Wavelet based image compression and decompression
Wavelet compression involves a way of analyzing an uncompressed image in a recursive fashion, resulting in a series of higher resolution images, each "adding to" the information content in lower resolution images.
The primary step in wavelet compression are performing a Discrete Wavelet Transformation (DWT), quantization of the wavelet-sace image subbands, and then encoding these sub bands.
Wavelet images by and of themselves are not compressed images, rather it is the quantization and encoding stages that do the image compression. Image decompression, or reconstruction, is achieved by carrying out the above steps in reverse and inverse order. Thus, to restore the original image, the compressed image is decoded, dequantized, and then an inverse-DWT is performed.

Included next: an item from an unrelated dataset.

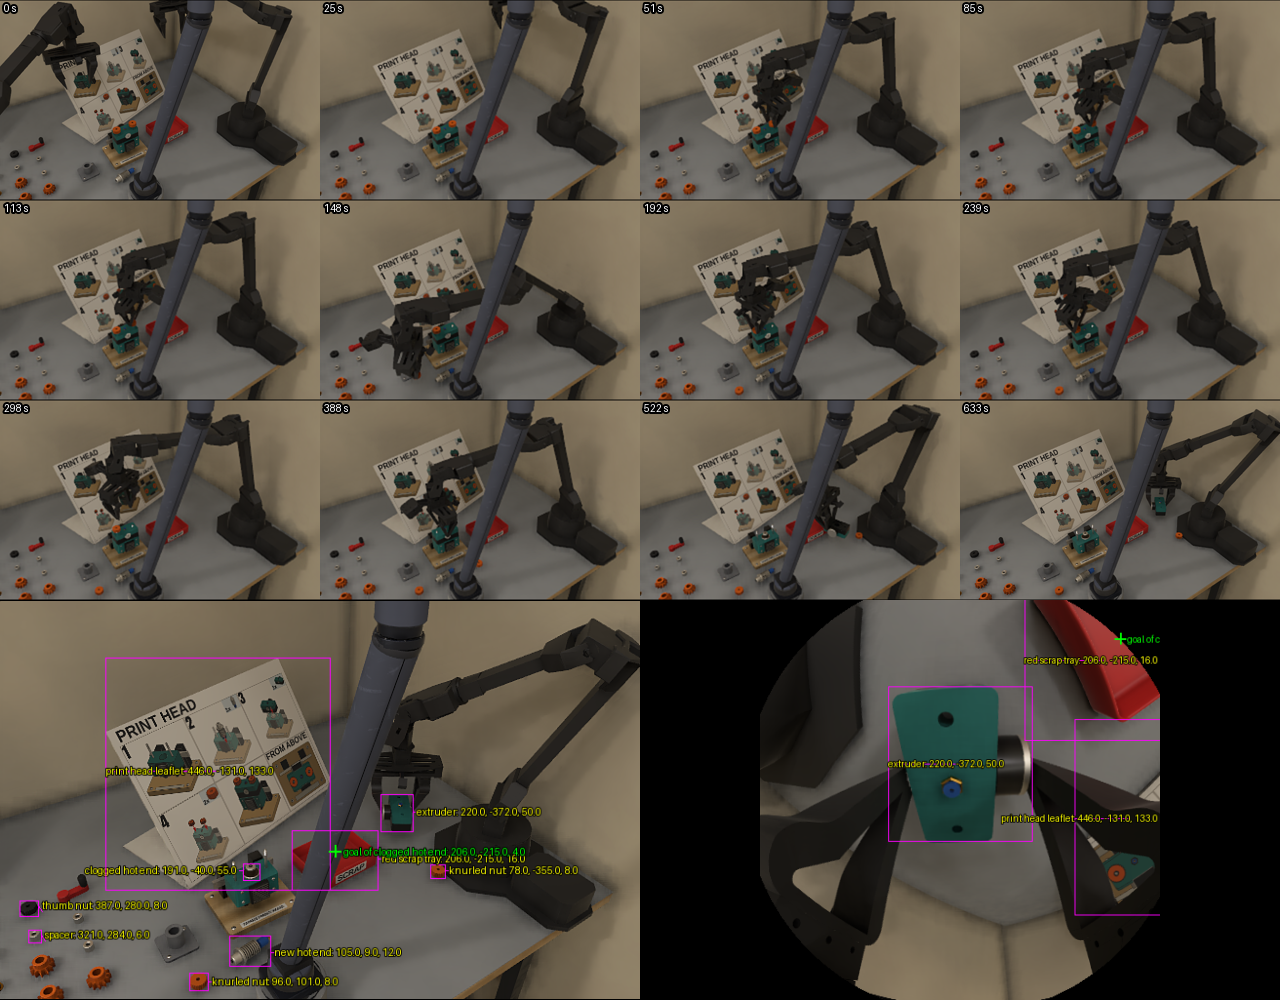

Because wavelet compression inherently results in a set of multi-resolution images, it is well suited to work with large imagery which needs to be selectively viewed at different resolutions, as only the levels containing the required level of detail need to be decompressed. Wavelet mathematics embraces an entire range of methods each offering different properties and advantages. For example, it is possible to compress 3 or more dimensional imagery using wavelets.
Wavelet compression has not been widely used because the DWT operation takes a lot of compute power, and because historical techniques perform the DWT operation in memory or by storing intermediate results on hard disk. This limits either the size of the image that can be compressed, or the speed at which it can be compressed.
The ER Mapper 6.1 ECW V2.0 wavelet compression uses a breakthrough new technique for performing the DWT and inverse-DWT operations (patent pending), which makes the use of wavelet based compression a practical reality.
Sample applications for ER Mapper Compressed Wavelet imagery
Compression, Storage then selective decompression
You can include compressed imagery in GIS applications using free imagery plugins for GIS and office application with your compressed data. These plugins read the compressed imagery in a wide range of software applications such as ArcView, AutoCAD MAP, MapInfo, ER Mapper, ER Viewer, Photoshop, Microsoft Office and Excell, and other software applications. There is no data royalty fee when using the ER Mapper Compression Wizard to compress images. You can also use the free ECW compression and decompression SDKs to create your own applications that can open, read and write compressed images.
Because the compressed imagery is constructed of multi-resolution wavelet levels, you also enjoy fast roaming and zooming on the imagery-even from slow media such as CD ROM.